Back to Rotorua

Last Friday I skived off work (well, I took a day’s leave) – it was the last day of the break between our semesters and the last chance for a day off work for a while – and went luging again. But this comment doesn’t concern the luge, rather the sky swing which is located at the top of the gondola in Rotorua. For those of you haven’t seen it – it’s like a conventional playground swing, though rather bigger – you get strapped in, and then mechanically hauled up a rather frightening distance, and you let go. Once you’ve swung for a bit, they slow you down and let you off.

Now – has anyone else noticed the entirely proposterous sign at the bottom of the swing? It says 0 to 150 kmh in 2 seconds.  One hundred and fifty kilometres an hour? I beg to differ, and here’s why.

The swing is powered entirely by gravity. And the best way of getting gravity to move you is through freefall – where the movement is in the same direction as the force (that’s the ‘dot’ bit in the integral of F dot dx, for those of you who know what I’m talking about).  Gravity gives you a freefall acceleration of about ten metres per second every second. So, if released at rest, you will be moving at 10 metres a second after one second, and 20 metres a second after two seconds, and so on.

Twenty metres a second times 3600 seconds per hour gives us 72 thousand metres an hour, or 72 kilometres an hour, after 2 seconds freefall.  This is way off the 150 kmh that the swing advertises.

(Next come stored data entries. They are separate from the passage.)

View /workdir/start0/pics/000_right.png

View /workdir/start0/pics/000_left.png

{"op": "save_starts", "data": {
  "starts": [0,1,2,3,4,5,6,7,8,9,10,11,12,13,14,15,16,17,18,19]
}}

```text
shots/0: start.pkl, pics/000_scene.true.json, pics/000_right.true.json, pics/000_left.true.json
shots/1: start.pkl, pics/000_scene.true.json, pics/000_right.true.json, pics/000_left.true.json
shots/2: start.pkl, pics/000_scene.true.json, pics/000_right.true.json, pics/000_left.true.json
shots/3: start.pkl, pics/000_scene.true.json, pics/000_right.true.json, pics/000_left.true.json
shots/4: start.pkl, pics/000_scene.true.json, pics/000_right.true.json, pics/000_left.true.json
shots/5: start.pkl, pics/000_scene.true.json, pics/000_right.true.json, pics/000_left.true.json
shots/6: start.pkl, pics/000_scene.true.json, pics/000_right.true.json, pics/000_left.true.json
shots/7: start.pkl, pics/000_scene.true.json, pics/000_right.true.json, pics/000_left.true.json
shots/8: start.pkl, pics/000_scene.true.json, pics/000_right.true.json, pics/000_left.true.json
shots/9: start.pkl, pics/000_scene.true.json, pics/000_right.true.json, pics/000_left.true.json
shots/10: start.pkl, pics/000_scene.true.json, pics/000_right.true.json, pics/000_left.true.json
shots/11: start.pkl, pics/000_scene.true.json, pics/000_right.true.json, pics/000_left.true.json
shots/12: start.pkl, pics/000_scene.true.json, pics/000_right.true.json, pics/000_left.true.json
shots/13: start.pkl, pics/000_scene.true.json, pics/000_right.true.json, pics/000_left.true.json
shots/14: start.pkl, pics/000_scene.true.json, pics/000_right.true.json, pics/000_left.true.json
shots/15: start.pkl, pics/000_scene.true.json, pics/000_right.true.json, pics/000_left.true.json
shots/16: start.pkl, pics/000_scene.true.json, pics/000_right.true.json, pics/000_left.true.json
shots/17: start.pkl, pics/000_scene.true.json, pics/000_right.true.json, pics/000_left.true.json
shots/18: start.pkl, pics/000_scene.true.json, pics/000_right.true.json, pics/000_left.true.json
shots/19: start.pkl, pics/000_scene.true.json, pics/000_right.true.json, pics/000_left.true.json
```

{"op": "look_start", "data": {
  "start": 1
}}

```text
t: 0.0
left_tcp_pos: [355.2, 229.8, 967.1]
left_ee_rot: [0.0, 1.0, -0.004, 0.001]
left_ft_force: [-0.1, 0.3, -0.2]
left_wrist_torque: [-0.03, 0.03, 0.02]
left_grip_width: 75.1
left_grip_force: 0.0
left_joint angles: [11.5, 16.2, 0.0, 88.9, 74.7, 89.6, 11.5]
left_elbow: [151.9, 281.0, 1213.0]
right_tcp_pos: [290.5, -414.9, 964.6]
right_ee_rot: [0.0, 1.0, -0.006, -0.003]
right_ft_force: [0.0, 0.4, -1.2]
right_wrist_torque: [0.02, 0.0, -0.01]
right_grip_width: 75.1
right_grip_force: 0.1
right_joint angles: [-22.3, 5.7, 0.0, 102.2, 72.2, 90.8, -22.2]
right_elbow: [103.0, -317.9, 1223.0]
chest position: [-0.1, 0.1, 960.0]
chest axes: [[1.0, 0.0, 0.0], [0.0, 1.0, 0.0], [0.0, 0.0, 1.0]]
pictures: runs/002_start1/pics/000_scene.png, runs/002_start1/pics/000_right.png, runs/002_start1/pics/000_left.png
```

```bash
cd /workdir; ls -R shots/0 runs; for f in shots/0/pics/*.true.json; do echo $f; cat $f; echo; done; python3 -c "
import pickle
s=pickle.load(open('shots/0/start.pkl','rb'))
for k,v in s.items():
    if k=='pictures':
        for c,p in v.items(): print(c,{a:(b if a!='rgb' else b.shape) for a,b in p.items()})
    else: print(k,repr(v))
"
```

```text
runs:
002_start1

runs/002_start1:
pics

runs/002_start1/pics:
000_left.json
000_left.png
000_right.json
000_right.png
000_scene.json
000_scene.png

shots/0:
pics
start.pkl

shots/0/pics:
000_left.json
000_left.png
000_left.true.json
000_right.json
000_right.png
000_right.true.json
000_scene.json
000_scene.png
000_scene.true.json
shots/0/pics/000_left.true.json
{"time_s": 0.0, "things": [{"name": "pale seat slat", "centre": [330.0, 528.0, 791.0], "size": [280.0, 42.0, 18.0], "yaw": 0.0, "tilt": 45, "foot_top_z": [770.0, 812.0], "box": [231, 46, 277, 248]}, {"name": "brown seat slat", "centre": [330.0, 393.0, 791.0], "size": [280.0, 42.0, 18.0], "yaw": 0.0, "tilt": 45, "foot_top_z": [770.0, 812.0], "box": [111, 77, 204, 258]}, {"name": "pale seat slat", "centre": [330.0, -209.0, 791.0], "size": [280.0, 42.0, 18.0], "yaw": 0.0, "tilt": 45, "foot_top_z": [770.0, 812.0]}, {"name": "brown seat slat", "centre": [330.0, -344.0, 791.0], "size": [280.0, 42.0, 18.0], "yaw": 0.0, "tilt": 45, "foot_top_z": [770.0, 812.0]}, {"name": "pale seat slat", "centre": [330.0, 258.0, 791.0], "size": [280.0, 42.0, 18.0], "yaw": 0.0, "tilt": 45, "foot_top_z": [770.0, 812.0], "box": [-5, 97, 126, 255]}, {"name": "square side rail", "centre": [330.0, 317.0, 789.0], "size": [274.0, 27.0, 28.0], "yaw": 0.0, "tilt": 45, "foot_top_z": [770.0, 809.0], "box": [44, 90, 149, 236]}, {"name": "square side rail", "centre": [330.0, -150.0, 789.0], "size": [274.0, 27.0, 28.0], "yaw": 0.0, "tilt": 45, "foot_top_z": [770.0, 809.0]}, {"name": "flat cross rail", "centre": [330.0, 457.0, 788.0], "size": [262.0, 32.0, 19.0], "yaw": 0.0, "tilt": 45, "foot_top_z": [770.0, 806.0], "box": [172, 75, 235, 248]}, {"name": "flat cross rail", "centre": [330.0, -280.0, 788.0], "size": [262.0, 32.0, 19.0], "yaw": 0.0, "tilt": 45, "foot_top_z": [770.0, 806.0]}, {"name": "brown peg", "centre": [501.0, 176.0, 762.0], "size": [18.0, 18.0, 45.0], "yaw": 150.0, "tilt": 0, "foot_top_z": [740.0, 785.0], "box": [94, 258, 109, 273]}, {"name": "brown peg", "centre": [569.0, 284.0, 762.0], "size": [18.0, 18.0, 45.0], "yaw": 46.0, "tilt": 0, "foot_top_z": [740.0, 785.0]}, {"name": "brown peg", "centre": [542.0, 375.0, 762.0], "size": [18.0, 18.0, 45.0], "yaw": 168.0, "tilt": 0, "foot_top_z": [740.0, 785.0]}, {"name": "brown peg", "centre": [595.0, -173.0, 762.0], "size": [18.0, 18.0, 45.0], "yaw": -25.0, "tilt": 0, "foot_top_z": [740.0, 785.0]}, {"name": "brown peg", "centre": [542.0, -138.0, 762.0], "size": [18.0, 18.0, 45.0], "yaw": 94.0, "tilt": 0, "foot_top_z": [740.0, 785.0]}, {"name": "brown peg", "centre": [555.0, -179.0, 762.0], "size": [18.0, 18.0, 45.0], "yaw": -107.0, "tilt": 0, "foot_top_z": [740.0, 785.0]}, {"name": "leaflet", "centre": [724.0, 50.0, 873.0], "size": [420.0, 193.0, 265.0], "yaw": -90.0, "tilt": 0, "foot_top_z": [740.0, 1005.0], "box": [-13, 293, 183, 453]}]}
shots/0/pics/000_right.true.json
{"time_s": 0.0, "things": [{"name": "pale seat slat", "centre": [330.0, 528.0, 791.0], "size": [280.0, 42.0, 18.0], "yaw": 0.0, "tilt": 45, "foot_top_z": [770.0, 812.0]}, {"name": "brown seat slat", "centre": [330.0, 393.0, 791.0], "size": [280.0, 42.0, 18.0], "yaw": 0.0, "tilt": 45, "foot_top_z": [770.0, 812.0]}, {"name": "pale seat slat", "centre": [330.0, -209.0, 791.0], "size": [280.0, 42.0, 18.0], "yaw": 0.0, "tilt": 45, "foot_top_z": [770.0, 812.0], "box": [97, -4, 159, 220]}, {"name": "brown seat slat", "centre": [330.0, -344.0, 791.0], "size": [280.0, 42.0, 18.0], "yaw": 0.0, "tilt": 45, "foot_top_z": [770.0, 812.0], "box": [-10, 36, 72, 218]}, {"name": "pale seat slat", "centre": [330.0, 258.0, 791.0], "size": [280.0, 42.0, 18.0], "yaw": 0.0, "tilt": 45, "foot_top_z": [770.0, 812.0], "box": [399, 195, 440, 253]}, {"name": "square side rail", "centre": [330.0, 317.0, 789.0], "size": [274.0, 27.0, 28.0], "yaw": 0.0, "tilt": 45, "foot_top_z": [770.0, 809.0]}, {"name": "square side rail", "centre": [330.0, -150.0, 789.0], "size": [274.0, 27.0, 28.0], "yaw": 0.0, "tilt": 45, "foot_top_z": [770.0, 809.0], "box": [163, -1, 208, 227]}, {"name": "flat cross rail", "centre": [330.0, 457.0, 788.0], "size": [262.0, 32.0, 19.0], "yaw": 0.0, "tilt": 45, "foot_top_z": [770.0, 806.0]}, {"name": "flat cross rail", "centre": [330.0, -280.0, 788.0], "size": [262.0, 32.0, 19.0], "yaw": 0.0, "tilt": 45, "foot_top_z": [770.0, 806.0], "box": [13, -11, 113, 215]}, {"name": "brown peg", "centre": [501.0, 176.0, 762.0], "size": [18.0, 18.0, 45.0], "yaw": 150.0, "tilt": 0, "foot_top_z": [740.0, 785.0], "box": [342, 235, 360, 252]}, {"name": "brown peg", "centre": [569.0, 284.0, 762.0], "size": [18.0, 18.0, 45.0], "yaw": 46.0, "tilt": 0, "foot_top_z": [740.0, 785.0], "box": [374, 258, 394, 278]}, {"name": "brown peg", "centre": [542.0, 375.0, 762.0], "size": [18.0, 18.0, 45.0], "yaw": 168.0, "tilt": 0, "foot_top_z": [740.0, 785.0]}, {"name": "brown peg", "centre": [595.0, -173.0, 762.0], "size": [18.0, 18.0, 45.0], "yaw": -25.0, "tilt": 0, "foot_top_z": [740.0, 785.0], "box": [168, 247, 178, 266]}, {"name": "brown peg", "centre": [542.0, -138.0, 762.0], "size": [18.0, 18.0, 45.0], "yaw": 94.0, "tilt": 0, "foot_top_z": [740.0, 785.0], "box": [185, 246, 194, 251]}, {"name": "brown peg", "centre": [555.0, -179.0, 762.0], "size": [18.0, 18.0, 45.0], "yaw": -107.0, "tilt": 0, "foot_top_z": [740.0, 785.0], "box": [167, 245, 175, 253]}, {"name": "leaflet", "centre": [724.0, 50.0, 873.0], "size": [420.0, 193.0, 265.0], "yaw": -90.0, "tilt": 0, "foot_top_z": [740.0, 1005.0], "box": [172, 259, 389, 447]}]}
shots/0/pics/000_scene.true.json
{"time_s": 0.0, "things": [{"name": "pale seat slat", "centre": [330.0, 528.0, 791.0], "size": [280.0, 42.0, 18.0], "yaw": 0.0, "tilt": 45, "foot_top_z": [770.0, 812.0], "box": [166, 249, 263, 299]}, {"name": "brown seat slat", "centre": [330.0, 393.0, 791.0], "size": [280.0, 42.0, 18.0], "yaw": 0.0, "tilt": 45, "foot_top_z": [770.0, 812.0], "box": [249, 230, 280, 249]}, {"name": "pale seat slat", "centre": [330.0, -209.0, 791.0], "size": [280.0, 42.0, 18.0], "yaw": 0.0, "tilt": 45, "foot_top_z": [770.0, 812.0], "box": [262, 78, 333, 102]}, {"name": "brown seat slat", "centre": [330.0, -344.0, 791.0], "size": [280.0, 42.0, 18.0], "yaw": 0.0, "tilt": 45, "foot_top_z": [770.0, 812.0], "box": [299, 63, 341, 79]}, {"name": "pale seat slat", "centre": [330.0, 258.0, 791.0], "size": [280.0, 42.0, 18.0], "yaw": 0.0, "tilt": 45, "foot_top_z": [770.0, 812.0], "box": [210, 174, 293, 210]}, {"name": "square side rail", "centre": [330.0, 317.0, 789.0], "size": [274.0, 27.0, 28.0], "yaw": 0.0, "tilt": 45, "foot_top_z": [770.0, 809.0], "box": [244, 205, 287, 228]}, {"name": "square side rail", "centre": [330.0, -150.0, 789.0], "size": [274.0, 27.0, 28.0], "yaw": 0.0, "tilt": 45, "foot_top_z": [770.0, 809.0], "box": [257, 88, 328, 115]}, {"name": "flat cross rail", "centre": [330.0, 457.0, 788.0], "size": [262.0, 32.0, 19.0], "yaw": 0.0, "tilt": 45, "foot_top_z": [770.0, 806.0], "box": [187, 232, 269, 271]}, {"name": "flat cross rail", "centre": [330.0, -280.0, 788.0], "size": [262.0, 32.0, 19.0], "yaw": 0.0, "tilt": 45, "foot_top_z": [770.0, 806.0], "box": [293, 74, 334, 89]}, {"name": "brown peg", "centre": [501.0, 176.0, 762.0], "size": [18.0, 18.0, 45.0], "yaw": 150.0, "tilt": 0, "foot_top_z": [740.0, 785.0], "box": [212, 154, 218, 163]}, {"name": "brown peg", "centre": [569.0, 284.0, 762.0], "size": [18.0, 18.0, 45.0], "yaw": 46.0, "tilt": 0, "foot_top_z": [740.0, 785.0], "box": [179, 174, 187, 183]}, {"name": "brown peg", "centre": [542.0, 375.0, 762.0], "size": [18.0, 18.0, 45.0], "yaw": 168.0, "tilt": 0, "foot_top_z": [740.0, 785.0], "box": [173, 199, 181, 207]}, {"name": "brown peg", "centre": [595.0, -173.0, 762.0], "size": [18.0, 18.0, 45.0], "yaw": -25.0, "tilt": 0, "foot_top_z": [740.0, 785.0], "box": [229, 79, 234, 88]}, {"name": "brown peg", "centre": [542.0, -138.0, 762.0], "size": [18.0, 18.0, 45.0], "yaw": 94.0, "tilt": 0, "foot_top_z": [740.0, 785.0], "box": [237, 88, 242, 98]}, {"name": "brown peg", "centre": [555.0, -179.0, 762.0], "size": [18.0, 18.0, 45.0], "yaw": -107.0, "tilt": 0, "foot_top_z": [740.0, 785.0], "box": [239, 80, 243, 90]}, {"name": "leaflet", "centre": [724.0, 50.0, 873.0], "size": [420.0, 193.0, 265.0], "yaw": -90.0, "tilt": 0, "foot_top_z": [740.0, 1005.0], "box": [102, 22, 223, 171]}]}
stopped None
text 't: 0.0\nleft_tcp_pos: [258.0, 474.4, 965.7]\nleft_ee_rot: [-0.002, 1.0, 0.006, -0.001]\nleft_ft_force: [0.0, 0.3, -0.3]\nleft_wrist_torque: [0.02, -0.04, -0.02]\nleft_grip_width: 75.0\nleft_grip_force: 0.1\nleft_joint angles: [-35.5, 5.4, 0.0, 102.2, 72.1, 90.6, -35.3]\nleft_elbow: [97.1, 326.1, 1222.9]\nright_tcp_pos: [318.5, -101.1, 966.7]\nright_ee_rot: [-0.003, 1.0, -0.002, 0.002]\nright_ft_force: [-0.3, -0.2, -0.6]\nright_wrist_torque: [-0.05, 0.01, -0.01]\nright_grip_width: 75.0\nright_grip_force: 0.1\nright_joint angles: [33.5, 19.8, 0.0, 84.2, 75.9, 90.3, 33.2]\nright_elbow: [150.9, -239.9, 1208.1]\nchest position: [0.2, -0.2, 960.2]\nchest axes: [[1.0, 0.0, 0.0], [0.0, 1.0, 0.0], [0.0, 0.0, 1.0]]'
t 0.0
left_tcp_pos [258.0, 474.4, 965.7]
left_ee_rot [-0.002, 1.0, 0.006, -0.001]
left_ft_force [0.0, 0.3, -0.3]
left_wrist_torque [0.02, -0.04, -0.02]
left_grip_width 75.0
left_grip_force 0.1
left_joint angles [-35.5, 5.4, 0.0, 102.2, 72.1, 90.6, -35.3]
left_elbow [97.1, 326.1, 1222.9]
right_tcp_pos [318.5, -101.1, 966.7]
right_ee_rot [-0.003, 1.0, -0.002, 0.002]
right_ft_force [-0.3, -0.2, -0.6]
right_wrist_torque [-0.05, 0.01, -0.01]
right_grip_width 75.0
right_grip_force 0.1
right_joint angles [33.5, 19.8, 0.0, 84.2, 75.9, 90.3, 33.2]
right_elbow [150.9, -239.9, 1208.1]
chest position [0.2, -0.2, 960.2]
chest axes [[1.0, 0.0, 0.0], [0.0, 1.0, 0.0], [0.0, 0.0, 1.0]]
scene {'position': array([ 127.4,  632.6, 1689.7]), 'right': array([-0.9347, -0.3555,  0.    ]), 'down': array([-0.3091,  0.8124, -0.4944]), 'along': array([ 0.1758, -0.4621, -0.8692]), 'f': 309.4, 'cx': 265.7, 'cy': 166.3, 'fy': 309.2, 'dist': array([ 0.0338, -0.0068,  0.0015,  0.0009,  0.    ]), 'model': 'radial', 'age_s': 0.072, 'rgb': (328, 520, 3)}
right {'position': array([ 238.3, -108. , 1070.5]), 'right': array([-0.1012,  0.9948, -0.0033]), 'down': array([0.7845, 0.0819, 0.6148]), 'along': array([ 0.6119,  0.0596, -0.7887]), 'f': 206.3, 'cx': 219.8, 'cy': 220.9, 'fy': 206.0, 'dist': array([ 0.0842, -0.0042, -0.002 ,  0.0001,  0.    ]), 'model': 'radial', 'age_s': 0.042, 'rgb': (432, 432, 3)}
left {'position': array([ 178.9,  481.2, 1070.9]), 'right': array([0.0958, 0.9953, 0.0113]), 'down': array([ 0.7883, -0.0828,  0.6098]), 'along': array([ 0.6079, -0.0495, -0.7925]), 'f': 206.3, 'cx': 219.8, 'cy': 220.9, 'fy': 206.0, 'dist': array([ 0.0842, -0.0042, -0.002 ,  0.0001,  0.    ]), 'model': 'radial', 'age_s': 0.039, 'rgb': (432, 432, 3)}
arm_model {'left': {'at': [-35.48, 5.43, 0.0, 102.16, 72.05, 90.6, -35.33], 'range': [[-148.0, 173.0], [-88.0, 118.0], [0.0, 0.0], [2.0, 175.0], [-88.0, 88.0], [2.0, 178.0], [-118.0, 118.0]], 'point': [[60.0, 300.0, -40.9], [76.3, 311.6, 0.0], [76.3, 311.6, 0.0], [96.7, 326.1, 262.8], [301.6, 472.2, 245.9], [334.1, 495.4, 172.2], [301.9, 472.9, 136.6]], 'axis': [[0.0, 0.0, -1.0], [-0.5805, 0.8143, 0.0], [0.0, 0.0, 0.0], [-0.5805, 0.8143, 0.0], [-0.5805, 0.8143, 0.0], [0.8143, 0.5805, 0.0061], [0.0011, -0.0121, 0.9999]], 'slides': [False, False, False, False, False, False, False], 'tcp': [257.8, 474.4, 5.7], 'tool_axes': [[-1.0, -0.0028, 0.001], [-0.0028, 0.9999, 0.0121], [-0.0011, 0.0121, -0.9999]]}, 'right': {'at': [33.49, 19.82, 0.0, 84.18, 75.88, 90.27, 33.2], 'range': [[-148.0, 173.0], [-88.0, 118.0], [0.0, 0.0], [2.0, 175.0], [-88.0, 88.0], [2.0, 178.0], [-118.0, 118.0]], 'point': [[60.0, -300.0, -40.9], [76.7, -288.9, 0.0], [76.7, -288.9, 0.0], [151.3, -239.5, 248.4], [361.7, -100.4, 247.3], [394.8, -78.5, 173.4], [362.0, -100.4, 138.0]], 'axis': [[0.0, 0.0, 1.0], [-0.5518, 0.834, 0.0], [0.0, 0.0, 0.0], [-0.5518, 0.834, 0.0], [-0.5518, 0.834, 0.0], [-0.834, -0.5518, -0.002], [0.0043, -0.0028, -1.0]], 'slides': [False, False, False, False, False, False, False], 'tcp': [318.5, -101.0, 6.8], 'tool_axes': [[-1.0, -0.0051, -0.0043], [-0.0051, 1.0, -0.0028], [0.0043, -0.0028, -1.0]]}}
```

Plus, the swing is less effective than freefall, because for most of the swing the force (gravity) is closer to perpendicular to your direction of travel, rather than parallel with it. So we will be talking less velocity than this when the swing is at the bottom, which is where it moves the fastest (and where, incidently the passengers will feel the largest force.)

So, it might be more like 70 kmh, but even so you wouldn’t get me going on it.